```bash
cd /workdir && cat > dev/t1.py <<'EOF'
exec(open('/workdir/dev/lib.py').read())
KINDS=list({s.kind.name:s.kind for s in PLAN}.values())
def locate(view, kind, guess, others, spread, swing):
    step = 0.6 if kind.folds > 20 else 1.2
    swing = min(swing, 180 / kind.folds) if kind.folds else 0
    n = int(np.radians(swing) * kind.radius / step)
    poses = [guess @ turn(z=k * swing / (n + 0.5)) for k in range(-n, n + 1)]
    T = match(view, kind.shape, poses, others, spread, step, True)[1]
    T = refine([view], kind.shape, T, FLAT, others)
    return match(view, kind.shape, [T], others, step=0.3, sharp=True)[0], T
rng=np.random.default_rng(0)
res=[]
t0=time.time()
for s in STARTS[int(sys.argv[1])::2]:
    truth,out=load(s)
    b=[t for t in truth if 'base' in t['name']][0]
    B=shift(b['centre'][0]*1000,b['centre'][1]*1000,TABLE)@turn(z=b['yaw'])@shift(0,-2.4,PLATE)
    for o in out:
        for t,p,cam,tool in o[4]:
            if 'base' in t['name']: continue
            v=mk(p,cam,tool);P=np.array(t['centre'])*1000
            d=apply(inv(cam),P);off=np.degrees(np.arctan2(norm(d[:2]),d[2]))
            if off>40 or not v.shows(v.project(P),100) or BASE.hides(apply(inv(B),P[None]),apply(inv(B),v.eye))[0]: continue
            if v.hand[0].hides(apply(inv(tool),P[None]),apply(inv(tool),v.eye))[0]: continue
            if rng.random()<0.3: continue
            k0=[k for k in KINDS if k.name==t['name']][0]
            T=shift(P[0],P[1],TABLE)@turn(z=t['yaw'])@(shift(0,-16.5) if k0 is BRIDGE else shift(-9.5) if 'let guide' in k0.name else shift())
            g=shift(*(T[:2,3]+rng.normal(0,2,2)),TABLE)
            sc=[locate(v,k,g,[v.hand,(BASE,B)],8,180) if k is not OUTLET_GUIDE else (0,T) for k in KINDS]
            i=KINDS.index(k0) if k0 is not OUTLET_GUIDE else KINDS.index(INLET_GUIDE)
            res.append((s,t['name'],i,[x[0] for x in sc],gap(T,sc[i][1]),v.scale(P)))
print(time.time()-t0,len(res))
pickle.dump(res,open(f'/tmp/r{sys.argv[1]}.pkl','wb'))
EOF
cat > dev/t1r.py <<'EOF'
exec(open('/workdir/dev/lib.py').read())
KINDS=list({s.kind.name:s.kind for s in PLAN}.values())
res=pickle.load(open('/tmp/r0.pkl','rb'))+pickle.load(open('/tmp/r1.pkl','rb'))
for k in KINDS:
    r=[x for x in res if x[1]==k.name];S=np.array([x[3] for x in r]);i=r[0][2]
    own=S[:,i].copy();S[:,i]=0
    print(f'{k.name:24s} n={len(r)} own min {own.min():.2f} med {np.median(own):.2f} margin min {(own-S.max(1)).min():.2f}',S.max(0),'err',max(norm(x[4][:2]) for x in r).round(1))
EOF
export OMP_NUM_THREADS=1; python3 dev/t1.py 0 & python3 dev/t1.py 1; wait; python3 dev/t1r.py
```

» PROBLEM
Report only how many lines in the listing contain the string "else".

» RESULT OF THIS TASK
5